American Colonial History: Clashing Cultures and Faiths

Written by Thomas S. Kidd Reviewed By Rick Kennedy

Thomas Kidd, Distinguished Professor of History at Baylor University, lives up to his title with this excellent overview of Colonial America. The book will serve well as a textbook for university classes. It gives just what is needed to start and sustain many interesting discussions.

There used to be a consensus among historians about how to teach Colonial America. It was agreed that two religious groups should be discussed, Puritans and Quakers, in order to set up the core story about three sections, South, Middle, and North, uniting politically in a secular enlightenment and revolution. To set up the Civil War and modern discussion regarding civil rights, there was the story of how slavery arose in Virginia, due mainly to a dysfunctional economy. Additionally, there was a parallel side-story: religious in-fighting in a “Great Awakening” accidentally set up the American Revolution’s democratic feistiness, and a revivalist, George Whitefield, who accidentally set up the American Revolution’s unity. There were also two men of pure genius: Ben Franklin, who represented America’s urban scientific future, and Jonathan Edwards, who represented the possibility of self-taught philosophic sophistication on an American frontier. This framework usefully promoted America’s purpose in the world: the promotion of secularized liberty and civil rights.

In 1974 this self-congratulatory framework for general education in Colonial American history was popularly restructured for college classes with the publication of Gary B. Nash’s textbook, Red, White, and Black: The Peoples of Early America (Englewood Cliffs, NJ: Prentice-Hall). Nash’s new framework made the Puritans look terrible, the Quakers acceptable, and both the enlightenment and revolution, hypocritical. The great benefit of this book was that it forced many WASP (white, Anglo-Saxon, protestant) college students in America to look at history in a way that made them uncomfortable. Nash’s book is now in its seventh edition.

American Colonial History is a preferable textbook option because it is not based on tweaking the old model; rather it is geographically balanced and raises religion to its appropriate place at the center of the many varied stories of cultural encounters, emphasizing the “clash of cultures and faiths.” Overall Kidd’s textbook, much like Nash’s, is unsettling. Kidd wants the standard college student in America to see Colonial American history through widely diverse ethnic, religious, and regional lenses.
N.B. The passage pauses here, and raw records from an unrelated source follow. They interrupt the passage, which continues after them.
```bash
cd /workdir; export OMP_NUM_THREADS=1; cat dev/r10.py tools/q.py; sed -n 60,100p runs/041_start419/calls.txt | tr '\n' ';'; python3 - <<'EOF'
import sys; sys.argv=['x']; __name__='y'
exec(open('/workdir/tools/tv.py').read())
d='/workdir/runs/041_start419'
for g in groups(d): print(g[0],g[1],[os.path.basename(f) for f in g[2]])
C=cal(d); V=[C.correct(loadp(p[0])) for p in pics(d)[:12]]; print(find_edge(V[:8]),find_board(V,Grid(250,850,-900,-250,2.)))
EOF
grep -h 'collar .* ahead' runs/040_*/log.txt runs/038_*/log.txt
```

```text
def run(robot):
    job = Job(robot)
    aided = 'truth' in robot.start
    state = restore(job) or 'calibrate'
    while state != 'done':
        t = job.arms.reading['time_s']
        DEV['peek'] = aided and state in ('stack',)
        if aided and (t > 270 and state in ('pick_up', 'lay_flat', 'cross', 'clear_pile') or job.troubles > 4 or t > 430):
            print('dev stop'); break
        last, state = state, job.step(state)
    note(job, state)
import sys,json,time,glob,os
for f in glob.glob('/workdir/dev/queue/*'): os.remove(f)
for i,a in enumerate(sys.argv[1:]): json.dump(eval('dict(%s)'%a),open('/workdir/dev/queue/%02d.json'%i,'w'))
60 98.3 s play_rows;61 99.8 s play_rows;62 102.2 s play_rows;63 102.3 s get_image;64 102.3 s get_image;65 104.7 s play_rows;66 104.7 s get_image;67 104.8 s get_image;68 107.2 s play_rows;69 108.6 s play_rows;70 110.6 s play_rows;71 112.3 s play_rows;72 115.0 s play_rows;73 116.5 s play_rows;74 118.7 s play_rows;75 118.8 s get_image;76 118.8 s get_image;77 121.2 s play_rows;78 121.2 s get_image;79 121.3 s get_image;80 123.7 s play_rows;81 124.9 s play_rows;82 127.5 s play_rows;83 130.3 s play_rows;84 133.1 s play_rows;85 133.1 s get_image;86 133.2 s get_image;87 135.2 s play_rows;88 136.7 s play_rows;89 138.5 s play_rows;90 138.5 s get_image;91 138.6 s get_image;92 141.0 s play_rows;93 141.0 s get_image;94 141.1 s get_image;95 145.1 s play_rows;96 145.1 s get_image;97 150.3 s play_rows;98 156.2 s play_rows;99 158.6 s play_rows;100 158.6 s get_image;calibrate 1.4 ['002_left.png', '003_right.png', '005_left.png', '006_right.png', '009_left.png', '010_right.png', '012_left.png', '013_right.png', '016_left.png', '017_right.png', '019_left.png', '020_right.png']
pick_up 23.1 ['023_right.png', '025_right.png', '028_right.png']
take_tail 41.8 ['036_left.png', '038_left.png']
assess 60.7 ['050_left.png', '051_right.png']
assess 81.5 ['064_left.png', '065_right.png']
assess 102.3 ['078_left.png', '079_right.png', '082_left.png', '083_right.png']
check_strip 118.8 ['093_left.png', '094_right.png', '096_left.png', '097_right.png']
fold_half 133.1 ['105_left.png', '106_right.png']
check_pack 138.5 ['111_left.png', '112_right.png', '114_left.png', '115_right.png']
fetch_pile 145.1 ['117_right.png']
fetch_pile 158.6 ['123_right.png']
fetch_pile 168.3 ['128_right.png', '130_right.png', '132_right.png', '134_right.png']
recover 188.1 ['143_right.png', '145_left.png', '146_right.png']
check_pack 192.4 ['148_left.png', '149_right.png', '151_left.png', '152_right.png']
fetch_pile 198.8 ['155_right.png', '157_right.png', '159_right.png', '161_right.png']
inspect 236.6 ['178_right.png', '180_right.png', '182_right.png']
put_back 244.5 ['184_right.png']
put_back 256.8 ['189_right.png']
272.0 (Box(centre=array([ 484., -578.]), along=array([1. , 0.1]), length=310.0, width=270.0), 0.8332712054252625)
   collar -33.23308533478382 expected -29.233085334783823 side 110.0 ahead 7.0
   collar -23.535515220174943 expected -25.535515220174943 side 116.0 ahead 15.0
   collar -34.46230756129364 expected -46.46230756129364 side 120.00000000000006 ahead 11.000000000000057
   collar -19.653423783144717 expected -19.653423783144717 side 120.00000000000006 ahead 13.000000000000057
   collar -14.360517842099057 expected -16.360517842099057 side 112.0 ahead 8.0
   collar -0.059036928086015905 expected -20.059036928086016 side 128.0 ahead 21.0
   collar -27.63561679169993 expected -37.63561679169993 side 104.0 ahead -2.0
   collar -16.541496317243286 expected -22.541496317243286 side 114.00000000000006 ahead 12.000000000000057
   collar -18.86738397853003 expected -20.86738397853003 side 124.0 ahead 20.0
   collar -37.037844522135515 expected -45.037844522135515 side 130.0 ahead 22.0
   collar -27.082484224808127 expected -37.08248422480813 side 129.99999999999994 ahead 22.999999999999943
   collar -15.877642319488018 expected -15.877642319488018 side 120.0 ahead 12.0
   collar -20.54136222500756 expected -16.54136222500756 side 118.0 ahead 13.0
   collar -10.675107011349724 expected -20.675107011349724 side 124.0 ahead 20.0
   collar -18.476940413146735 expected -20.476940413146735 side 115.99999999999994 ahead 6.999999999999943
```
Kidd is an avowed evangelical Baptist, and this brings good edginess to the book. He is an expert on, and appreciator of, religious people “clashing.” This is no insider history tracing the roots of consensus values. The outsider quality of the book hits quick: paragraph one of the Introduction is about Cahokia on the Mississippi River. Paragraph one of chapter one is about Buttermilk Creek in Texas. The book offers sweeping coverage of American colonial history: it starts in Mexico, swishes through the Great Lakes, and eventually swipes down the East Coast, Caribbean, and then back west. Puritan Boston is not emphasized. The first paragraph of the chapter devoted to African slavery is about the Dutch in Manhattan. Kidd is at his best in his chapter on the Glorious Revolution because he emphasizes the anti-Catholicism at its core. He does not get sidetracked in the ideological origins of what later would be revolutionary political arguments. He sticks to his theme, and shows well, especially in Maryland, that anti-Catholicism was front and center in people’s minds during the colonial period.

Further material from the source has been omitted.